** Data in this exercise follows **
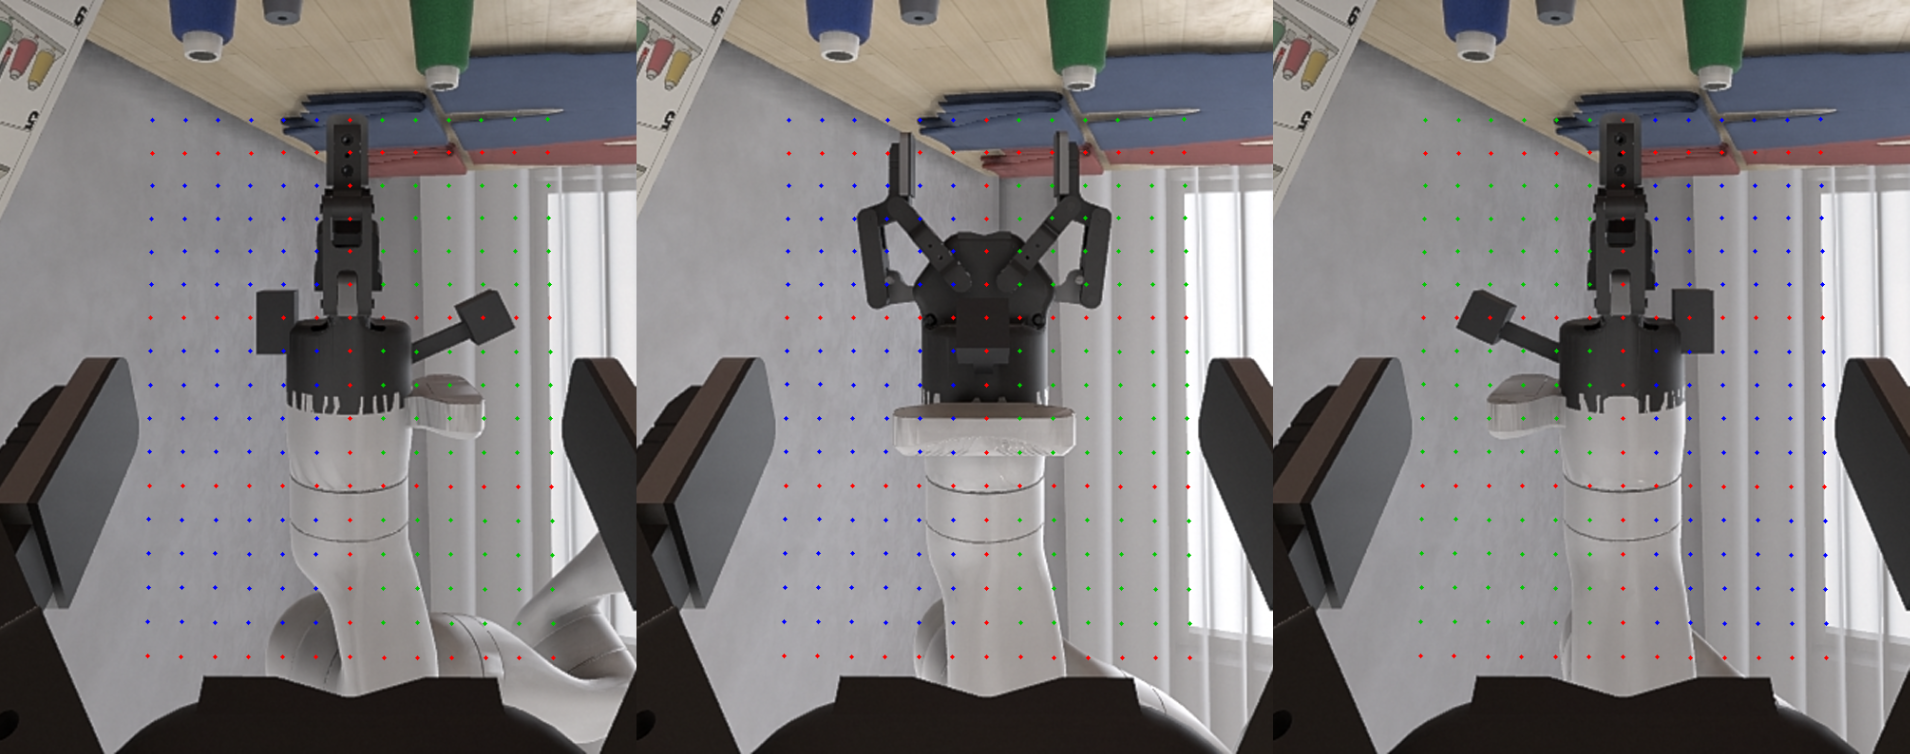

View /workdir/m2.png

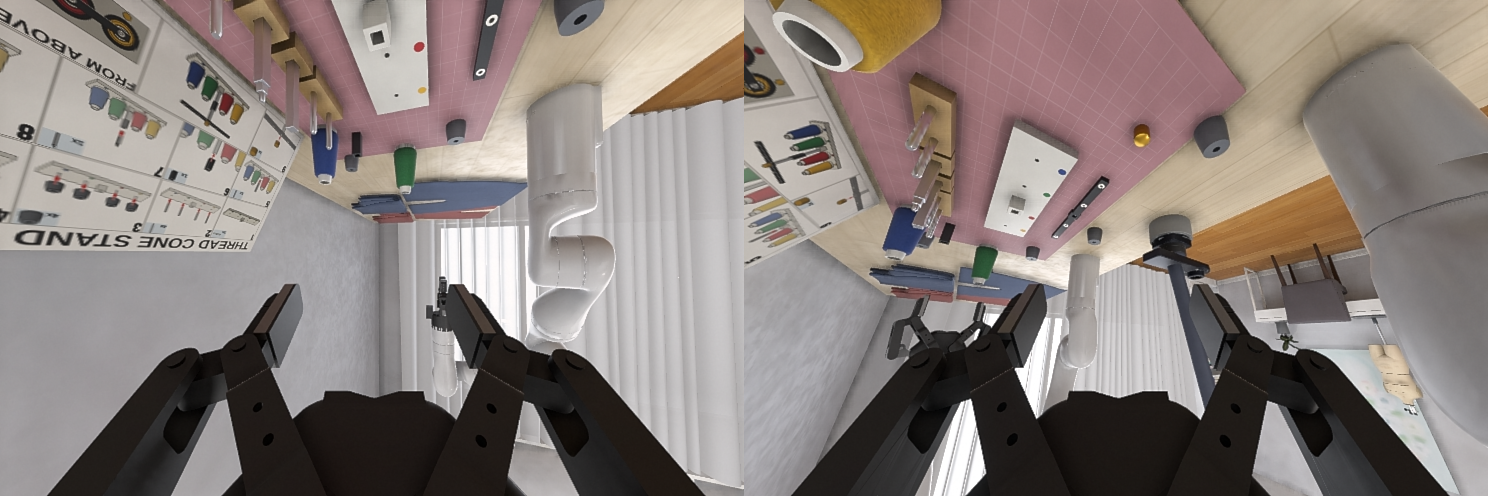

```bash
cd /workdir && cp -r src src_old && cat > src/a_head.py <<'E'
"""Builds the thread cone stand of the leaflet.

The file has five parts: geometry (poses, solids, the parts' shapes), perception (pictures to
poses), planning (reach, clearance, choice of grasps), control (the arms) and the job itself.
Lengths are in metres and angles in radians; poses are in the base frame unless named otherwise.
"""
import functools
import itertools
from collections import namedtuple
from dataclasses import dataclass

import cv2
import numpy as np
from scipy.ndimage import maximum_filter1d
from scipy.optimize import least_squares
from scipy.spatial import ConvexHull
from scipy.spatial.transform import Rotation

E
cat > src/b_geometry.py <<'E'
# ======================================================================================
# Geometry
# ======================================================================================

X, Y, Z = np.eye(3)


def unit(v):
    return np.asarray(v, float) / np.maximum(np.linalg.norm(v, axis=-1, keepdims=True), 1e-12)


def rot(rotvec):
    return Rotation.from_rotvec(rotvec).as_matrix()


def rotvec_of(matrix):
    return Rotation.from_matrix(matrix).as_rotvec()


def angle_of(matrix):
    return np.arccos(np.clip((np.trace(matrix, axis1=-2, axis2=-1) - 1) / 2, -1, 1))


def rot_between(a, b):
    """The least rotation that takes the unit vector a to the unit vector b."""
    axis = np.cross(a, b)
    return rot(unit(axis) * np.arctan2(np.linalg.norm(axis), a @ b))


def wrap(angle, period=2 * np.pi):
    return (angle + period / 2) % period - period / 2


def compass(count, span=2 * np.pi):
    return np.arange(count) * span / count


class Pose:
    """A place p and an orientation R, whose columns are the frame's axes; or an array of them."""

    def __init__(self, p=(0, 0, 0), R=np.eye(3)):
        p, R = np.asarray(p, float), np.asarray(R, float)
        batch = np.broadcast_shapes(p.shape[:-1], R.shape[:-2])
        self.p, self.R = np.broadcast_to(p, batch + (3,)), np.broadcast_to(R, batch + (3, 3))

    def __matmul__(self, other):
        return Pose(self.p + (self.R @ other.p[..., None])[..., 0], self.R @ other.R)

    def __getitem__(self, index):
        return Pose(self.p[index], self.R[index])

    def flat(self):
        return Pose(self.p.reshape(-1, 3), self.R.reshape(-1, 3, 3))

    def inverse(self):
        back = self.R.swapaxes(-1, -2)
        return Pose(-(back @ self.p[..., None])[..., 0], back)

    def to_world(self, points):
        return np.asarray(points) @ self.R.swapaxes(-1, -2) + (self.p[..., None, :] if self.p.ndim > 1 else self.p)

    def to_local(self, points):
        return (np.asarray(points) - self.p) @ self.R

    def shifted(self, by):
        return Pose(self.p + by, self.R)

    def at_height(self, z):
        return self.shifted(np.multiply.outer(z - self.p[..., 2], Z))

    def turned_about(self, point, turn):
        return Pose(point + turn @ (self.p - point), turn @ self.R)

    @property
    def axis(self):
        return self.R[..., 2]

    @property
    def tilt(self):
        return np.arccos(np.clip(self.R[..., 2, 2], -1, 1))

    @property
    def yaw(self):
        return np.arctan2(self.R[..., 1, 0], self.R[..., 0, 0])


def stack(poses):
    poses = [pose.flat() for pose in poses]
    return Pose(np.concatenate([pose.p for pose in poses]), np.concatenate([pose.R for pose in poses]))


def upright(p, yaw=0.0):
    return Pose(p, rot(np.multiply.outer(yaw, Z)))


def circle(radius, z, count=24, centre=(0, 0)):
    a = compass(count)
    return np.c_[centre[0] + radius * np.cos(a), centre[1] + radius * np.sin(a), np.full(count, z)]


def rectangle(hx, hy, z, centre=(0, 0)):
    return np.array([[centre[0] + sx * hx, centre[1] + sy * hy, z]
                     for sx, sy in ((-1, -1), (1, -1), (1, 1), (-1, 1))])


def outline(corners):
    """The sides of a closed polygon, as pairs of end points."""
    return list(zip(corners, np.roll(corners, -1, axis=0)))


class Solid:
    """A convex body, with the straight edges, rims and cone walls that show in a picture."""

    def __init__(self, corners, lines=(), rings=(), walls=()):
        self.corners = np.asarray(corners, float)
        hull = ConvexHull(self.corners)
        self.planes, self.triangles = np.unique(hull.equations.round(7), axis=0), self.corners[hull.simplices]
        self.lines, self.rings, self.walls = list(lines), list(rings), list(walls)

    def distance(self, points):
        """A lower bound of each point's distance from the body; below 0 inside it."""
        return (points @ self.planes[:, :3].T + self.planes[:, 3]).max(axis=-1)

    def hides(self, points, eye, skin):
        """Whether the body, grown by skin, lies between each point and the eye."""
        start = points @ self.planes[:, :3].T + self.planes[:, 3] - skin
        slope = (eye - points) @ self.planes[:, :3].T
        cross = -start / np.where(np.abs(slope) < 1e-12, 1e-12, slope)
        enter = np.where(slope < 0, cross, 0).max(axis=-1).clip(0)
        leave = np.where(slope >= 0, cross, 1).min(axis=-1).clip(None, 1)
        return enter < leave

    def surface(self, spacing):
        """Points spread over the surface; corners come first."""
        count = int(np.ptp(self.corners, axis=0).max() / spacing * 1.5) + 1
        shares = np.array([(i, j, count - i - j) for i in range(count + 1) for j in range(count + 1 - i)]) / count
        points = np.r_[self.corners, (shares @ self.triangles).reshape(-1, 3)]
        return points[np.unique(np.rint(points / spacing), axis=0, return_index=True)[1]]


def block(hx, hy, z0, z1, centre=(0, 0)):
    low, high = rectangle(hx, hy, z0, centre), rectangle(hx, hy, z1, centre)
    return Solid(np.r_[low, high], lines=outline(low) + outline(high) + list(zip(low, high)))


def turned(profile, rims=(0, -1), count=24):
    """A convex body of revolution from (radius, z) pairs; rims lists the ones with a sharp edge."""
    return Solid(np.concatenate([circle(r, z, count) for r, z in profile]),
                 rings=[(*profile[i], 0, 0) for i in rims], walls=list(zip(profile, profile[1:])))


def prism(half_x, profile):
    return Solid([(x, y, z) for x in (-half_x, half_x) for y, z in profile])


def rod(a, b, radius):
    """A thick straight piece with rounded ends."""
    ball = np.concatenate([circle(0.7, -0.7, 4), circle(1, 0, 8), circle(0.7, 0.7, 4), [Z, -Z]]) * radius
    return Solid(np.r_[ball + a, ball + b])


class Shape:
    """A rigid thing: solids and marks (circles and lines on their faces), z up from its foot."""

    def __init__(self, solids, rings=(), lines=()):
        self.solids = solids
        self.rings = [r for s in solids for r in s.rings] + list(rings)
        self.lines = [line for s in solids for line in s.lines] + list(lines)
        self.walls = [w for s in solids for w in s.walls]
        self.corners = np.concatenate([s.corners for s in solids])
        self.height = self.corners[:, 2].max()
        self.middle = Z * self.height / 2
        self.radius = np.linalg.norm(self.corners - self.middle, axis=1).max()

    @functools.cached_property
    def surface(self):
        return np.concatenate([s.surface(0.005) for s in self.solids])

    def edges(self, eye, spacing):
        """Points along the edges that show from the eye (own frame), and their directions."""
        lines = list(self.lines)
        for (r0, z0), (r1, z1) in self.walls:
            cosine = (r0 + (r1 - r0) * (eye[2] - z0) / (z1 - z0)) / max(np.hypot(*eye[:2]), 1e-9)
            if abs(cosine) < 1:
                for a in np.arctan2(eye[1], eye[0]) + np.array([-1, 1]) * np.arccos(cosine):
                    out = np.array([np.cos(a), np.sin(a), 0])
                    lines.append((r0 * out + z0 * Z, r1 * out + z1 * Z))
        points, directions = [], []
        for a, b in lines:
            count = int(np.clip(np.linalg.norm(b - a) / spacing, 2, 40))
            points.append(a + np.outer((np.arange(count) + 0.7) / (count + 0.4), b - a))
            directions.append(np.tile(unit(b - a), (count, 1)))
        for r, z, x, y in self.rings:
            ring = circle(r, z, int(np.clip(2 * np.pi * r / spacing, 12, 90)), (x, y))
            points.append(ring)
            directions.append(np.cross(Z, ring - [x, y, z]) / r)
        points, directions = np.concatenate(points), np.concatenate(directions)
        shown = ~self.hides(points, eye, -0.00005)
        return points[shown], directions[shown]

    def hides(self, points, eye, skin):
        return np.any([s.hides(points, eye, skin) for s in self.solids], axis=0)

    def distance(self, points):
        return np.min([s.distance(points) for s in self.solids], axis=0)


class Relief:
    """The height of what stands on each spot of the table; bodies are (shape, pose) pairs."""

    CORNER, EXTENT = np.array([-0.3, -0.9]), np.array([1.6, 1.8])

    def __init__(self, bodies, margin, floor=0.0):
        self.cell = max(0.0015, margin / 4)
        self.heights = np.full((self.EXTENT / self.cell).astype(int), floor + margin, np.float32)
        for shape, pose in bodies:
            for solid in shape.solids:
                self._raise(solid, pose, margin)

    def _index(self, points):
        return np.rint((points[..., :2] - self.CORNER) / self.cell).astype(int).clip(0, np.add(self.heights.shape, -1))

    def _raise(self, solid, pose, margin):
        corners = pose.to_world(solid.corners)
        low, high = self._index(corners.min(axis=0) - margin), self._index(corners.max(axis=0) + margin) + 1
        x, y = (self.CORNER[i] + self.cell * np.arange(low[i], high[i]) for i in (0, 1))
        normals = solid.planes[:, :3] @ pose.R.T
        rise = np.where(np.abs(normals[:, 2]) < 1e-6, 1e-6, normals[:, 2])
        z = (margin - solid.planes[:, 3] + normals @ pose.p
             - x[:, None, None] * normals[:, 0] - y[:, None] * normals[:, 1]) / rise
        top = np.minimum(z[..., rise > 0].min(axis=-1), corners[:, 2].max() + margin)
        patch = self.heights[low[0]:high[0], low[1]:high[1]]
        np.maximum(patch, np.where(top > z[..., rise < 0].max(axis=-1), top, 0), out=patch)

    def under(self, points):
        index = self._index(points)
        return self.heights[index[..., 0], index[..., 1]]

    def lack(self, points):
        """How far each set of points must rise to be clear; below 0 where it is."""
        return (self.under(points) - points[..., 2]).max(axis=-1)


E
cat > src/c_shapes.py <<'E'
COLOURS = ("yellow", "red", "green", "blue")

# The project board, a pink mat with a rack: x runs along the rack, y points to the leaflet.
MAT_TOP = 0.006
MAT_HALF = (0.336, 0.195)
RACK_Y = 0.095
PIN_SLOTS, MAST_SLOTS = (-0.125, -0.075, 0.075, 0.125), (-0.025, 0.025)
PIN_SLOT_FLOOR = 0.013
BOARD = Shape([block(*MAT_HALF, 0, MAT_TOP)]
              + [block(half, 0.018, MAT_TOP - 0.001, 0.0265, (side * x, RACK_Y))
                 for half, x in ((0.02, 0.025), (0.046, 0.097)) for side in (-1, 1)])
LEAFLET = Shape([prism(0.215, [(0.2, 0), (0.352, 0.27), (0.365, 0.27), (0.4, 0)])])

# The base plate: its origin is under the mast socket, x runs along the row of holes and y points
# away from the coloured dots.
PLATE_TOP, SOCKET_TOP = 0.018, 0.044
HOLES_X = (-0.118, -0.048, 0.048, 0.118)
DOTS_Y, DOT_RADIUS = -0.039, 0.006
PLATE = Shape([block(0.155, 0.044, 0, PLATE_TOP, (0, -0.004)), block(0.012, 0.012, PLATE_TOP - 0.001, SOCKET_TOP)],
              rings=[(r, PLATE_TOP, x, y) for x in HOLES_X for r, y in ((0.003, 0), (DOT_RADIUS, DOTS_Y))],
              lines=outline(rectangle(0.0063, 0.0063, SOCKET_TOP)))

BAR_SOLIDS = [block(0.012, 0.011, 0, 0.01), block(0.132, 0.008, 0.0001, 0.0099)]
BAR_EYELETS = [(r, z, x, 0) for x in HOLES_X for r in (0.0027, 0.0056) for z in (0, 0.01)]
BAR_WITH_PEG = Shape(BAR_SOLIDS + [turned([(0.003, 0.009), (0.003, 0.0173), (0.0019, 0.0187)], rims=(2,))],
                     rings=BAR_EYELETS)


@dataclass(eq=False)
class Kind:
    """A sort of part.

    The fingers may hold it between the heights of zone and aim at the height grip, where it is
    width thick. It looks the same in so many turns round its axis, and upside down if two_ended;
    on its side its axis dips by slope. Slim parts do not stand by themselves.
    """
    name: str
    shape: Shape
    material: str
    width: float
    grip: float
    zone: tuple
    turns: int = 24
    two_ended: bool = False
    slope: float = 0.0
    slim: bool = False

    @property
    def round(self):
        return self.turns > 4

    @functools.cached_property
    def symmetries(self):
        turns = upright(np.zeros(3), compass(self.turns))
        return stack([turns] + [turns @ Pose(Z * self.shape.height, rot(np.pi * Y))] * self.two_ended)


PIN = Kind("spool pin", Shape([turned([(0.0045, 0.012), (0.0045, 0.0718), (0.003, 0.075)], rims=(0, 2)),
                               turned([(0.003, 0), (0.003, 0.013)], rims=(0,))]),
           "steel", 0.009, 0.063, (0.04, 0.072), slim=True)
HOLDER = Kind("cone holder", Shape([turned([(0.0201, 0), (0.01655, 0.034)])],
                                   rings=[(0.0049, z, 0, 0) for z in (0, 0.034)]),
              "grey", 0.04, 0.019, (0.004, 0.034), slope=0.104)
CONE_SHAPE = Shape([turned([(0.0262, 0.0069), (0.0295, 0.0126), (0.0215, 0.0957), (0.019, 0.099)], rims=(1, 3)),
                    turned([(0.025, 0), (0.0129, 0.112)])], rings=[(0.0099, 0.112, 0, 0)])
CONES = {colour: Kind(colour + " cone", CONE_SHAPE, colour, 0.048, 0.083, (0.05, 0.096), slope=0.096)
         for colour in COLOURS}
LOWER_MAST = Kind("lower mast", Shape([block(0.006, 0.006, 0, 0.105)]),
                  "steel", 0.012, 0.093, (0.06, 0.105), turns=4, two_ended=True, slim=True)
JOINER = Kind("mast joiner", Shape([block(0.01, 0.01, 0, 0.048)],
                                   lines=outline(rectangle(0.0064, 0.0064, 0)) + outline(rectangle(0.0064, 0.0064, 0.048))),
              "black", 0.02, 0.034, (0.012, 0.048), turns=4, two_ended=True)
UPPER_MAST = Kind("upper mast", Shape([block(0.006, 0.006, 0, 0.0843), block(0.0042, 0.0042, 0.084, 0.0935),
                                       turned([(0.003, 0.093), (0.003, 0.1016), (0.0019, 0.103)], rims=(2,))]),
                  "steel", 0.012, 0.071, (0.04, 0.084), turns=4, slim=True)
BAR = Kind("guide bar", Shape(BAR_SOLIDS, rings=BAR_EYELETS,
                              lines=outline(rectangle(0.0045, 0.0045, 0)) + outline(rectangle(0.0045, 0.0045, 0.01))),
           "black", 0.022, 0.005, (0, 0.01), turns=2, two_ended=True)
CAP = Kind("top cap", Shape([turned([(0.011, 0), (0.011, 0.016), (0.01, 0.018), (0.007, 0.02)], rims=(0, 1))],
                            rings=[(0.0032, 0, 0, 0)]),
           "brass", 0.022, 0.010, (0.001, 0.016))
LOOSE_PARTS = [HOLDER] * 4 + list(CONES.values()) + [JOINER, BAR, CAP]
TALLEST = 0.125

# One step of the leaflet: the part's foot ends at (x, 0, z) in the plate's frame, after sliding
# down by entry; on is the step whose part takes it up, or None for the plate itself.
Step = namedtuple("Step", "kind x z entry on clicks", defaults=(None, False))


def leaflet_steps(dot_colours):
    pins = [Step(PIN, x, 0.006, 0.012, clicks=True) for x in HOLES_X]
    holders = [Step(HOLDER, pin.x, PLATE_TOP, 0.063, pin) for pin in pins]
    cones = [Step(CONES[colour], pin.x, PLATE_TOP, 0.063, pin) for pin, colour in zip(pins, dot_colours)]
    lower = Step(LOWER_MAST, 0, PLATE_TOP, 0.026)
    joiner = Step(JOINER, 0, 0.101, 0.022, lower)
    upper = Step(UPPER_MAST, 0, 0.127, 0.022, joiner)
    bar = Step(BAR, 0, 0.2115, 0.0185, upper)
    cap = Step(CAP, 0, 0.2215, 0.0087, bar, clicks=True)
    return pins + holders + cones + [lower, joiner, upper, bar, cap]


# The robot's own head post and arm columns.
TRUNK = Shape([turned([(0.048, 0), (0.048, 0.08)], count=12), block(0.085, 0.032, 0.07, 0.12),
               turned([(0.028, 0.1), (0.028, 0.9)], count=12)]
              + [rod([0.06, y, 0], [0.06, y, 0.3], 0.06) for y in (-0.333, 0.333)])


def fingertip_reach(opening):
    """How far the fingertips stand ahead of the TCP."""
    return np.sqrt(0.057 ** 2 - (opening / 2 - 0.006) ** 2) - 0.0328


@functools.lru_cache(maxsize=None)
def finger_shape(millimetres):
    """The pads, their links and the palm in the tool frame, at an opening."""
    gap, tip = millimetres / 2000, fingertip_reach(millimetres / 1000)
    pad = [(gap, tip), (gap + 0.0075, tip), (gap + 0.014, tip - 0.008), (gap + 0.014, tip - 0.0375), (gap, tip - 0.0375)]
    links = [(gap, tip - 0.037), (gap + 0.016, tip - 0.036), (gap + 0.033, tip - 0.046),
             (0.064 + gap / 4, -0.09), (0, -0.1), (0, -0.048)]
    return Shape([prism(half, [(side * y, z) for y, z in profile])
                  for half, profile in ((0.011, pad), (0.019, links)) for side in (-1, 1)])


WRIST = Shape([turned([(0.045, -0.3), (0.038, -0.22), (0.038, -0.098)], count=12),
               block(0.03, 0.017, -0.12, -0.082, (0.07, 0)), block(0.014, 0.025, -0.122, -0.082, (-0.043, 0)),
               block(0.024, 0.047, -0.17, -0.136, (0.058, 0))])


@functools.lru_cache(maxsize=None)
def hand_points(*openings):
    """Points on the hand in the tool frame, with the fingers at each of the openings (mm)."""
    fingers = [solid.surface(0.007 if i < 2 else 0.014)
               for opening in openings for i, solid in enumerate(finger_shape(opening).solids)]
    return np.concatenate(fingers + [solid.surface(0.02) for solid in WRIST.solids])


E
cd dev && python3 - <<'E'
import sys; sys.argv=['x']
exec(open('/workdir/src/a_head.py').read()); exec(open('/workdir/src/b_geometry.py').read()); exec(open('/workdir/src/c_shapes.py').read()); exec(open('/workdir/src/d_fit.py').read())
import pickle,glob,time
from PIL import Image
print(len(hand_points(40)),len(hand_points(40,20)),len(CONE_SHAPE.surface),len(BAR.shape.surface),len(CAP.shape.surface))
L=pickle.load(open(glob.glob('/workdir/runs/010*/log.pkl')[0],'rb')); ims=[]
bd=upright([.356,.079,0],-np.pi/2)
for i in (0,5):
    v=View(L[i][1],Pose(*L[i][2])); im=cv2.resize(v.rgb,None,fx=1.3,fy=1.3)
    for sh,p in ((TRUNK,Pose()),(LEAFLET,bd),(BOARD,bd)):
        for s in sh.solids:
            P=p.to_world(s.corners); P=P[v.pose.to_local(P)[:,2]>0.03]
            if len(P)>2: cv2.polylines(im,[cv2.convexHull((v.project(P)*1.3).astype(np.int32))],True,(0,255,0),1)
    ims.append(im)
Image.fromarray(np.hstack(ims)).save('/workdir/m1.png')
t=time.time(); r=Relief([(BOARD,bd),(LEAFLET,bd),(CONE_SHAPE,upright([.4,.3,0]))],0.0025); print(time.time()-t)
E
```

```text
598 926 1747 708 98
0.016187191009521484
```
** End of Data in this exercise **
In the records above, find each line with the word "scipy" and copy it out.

from scipy.ndimage import maximum_filter1d
from scipy.optimize import least_squares
from scipy.spatial import ConvexHull
from scipy.spatial.transform import Rotation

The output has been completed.